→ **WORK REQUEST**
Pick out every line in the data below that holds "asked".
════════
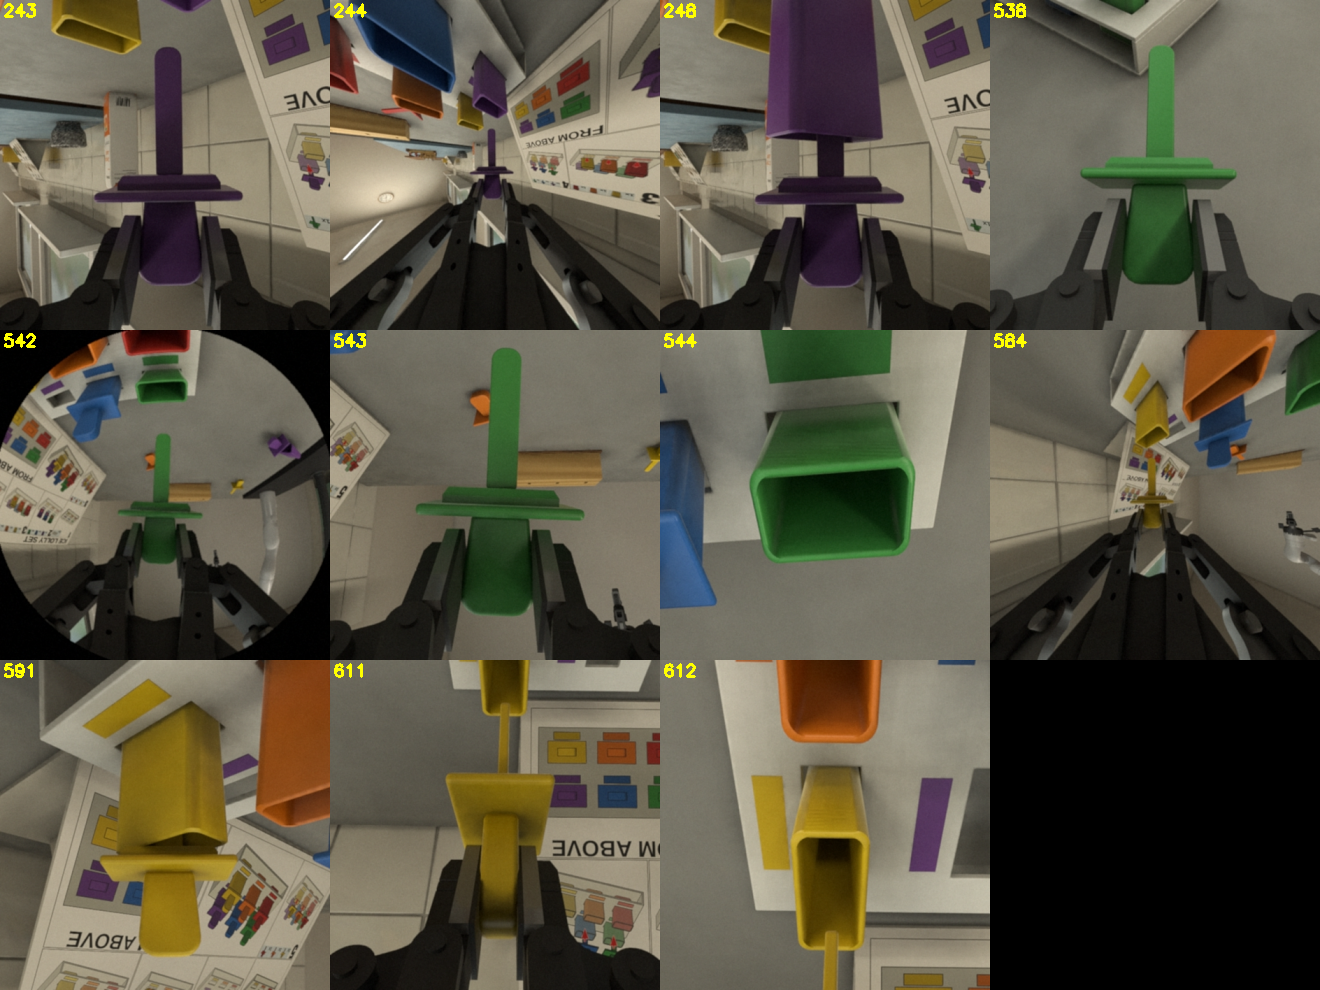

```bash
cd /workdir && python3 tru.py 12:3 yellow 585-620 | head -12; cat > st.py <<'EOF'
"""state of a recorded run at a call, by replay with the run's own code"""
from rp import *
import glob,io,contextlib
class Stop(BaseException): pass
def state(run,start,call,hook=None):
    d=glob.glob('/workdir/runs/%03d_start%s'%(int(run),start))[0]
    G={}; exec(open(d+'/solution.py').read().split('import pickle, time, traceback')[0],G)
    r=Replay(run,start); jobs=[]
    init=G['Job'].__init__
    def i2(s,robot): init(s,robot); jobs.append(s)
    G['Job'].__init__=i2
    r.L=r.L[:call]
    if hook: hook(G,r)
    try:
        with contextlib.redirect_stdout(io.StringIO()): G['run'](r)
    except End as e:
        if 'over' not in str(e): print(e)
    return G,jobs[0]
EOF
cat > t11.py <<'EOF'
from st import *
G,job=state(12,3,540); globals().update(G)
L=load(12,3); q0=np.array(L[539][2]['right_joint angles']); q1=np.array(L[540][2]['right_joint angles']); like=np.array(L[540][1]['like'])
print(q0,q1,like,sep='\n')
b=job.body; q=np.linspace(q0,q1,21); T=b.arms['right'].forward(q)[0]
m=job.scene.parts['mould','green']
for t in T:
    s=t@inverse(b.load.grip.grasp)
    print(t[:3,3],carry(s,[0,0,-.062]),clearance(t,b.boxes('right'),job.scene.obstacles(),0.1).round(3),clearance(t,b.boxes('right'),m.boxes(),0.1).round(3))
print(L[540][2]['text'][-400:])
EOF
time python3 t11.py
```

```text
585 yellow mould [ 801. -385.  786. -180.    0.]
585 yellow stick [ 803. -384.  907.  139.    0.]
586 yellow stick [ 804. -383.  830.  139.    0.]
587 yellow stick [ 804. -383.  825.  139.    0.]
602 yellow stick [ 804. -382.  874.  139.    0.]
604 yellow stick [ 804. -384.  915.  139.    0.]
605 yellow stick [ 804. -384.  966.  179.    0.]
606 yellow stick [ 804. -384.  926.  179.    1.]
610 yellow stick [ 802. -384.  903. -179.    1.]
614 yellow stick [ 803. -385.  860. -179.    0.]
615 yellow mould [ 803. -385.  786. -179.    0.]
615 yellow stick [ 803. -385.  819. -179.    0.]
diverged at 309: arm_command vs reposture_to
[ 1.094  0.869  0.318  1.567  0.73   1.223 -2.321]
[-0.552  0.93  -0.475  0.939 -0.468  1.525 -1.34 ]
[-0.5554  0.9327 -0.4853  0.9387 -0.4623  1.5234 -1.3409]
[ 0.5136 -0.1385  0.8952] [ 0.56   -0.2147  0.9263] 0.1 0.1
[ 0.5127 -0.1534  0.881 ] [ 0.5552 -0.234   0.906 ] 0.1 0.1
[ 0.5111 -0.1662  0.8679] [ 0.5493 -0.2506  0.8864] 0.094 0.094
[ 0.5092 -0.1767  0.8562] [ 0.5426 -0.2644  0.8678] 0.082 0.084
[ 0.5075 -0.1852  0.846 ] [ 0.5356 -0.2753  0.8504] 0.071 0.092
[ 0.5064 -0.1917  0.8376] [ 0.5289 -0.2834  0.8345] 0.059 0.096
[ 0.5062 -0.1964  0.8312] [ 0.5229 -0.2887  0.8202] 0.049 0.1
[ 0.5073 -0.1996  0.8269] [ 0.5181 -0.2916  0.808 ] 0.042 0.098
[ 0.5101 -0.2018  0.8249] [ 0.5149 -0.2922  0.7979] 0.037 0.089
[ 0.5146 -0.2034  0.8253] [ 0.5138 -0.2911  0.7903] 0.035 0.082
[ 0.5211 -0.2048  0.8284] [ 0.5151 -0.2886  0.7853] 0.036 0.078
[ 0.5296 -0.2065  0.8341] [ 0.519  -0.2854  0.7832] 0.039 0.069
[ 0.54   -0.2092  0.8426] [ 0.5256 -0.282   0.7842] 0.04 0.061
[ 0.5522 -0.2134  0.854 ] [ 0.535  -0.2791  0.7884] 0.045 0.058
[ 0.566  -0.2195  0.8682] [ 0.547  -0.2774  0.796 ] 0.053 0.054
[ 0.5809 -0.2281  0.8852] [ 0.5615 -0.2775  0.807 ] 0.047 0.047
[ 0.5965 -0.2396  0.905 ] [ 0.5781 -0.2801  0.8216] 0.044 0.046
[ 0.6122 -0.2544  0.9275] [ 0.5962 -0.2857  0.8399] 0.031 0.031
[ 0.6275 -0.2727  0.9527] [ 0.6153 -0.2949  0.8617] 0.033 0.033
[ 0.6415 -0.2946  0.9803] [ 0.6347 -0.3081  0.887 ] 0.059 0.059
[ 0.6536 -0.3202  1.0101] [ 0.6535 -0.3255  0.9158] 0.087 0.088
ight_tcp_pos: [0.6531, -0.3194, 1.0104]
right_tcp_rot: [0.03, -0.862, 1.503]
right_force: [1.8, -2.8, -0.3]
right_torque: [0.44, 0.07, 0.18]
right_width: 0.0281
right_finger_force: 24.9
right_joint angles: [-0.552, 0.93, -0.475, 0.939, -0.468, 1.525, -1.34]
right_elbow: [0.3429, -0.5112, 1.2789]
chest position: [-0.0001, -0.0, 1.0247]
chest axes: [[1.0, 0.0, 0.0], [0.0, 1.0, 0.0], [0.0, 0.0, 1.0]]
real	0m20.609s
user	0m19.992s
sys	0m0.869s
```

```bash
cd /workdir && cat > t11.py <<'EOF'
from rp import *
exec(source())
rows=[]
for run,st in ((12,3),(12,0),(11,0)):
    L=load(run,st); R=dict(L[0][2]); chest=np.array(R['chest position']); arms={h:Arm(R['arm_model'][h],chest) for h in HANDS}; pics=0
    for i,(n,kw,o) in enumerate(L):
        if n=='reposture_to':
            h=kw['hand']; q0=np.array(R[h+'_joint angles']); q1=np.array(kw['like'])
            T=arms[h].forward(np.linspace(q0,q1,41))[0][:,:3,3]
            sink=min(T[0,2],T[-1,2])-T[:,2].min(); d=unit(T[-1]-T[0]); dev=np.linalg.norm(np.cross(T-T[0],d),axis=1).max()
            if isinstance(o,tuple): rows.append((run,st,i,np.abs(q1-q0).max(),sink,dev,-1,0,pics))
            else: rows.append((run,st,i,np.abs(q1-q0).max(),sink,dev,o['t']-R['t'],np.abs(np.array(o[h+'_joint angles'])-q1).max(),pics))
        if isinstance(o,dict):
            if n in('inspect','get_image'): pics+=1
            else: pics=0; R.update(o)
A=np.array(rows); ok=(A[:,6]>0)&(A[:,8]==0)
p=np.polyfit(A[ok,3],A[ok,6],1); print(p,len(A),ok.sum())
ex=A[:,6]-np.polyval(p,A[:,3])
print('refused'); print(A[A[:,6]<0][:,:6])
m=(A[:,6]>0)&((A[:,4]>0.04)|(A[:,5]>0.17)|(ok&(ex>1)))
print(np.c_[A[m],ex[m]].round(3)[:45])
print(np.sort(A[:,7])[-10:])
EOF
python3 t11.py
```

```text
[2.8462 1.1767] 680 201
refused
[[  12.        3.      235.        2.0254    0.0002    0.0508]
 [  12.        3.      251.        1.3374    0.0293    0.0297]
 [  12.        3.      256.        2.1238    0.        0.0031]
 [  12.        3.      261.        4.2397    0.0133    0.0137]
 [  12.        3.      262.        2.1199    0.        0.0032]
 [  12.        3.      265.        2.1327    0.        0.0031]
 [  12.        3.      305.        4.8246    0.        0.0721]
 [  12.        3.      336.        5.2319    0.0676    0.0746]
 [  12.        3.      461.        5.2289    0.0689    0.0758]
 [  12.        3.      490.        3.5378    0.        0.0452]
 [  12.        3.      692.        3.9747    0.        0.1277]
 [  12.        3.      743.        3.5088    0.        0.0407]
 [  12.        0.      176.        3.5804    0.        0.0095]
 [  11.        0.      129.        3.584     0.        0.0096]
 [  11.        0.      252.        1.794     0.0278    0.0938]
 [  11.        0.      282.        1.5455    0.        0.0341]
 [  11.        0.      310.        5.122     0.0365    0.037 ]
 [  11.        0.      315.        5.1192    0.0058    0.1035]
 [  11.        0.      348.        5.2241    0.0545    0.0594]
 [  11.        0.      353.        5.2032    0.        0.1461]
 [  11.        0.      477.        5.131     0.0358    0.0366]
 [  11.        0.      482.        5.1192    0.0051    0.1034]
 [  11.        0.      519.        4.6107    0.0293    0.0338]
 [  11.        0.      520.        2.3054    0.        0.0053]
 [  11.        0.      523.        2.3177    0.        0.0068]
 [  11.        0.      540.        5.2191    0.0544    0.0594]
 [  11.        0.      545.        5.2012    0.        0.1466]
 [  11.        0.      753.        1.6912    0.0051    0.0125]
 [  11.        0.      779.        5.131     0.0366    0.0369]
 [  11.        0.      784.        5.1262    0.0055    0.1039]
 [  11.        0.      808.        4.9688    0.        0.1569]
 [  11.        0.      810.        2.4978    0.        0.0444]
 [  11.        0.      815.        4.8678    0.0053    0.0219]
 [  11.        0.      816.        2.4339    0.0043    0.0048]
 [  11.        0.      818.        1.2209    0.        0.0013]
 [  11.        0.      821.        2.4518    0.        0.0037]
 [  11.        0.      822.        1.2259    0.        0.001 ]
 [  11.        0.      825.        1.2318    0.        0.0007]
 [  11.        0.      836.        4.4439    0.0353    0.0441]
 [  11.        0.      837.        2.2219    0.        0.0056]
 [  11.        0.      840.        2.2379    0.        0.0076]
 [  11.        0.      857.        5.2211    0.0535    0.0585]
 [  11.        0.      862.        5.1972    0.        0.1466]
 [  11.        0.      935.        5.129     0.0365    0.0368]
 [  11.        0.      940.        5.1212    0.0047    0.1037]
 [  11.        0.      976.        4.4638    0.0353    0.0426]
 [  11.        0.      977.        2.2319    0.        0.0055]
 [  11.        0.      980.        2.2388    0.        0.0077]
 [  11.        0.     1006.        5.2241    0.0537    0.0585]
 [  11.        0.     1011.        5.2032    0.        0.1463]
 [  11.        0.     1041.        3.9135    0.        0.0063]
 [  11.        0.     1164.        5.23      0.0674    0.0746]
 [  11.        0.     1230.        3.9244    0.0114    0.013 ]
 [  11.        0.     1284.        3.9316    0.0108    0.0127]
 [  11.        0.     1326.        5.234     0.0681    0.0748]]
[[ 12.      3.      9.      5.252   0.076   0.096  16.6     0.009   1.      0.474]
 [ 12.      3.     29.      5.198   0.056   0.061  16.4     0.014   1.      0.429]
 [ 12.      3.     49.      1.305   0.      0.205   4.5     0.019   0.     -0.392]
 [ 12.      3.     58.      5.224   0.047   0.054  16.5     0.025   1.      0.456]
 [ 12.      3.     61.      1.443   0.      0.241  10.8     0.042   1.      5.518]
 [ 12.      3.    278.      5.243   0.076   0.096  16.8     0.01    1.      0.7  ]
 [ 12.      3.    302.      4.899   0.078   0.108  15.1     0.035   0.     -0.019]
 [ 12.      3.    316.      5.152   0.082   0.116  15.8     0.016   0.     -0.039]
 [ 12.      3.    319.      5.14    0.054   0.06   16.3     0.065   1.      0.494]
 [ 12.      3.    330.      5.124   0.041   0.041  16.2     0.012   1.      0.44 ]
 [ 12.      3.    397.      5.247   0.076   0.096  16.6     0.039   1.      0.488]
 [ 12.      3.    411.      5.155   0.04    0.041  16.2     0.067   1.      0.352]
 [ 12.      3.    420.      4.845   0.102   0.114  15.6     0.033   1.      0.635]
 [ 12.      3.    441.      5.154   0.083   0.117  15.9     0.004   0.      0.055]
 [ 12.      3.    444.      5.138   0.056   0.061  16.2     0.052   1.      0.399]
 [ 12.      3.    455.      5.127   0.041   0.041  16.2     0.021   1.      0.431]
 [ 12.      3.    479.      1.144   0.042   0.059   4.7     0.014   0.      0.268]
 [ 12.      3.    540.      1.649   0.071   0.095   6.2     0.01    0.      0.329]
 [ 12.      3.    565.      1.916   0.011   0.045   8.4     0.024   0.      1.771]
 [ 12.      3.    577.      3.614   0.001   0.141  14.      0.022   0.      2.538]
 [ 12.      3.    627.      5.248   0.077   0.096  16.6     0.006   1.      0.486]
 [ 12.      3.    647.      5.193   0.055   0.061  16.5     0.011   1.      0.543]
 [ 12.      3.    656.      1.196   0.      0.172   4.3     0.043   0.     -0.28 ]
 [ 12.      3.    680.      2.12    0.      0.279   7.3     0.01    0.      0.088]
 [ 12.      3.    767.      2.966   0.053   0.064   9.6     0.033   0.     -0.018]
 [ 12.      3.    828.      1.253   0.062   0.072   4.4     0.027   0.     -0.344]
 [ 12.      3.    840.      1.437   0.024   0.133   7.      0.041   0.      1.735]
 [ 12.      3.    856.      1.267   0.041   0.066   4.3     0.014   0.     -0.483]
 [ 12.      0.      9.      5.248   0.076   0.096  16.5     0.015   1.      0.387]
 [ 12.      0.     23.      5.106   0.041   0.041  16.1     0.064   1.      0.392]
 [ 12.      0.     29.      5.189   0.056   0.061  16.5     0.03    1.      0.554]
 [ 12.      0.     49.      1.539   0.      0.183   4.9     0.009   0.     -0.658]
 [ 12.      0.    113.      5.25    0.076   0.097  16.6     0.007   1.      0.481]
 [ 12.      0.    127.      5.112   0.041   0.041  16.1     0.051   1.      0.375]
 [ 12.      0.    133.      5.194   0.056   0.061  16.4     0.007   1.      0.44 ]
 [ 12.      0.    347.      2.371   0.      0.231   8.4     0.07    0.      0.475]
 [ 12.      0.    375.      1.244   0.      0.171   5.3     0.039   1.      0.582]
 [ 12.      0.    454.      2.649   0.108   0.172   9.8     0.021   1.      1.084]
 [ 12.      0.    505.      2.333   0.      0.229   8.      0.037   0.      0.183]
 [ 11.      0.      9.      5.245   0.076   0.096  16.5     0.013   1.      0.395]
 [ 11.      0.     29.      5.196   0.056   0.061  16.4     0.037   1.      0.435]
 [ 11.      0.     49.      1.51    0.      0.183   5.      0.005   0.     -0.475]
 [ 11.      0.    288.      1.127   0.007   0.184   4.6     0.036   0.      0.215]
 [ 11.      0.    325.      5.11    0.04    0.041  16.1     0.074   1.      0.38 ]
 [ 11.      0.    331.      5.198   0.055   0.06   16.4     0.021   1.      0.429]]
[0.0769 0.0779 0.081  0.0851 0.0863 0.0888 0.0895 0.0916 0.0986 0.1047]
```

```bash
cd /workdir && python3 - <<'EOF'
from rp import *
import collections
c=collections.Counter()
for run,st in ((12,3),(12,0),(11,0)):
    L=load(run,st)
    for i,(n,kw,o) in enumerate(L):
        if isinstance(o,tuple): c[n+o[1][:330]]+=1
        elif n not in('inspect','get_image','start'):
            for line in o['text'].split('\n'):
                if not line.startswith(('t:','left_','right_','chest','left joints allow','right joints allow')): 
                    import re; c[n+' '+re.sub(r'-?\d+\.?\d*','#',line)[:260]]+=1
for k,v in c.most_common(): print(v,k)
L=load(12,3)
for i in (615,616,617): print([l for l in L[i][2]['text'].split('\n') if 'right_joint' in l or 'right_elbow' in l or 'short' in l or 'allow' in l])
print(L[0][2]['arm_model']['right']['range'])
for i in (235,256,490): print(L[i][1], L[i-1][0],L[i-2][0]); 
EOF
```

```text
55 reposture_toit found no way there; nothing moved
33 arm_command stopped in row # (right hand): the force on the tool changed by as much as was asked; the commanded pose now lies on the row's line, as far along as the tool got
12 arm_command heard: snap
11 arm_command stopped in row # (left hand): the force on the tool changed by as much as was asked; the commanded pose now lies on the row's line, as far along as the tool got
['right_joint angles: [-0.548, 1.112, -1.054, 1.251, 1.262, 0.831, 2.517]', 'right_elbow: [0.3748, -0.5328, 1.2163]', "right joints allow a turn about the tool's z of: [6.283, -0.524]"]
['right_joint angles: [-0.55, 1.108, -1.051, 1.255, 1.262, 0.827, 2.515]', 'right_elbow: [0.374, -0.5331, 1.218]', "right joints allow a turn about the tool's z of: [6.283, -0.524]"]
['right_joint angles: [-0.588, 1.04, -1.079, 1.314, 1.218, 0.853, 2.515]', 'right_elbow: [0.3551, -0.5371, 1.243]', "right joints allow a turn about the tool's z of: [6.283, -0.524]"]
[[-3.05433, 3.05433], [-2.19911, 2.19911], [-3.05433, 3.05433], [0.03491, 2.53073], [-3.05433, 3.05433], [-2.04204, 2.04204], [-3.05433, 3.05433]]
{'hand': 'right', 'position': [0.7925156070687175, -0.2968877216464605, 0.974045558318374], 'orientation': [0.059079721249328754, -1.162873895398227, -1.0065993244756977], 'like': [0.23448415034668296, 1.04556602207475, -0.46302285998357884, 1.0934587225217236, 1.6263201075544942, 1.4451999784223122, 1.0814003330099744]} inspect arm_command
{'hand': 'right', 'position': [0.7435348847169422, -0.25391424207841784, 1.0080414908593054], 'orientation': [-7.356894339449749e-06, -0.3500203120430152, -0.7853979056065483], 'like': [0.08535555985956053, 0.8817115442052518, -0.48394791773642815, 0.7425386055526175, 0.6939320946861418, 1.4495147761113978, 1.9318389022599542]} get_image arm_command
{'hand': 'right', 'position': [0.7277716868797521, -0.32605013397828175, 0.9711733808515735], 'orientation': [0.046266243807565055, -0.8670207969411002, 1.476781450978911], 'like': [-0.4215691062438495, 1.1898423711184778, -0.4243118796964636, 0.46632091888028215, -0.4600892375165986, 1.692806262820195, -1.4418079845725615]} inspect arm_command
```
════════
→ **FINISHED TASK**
33 arm_command stopped in row # (right hand): the force on the tool changed by as much as was asked; the commanded pose now lies on the row's line, as far along as the tool got
11 arm_command stopped in row # (left hand): the force on the tool changed by as much as was asked; the commanded pose now lies on the row's line, as far along as the tool got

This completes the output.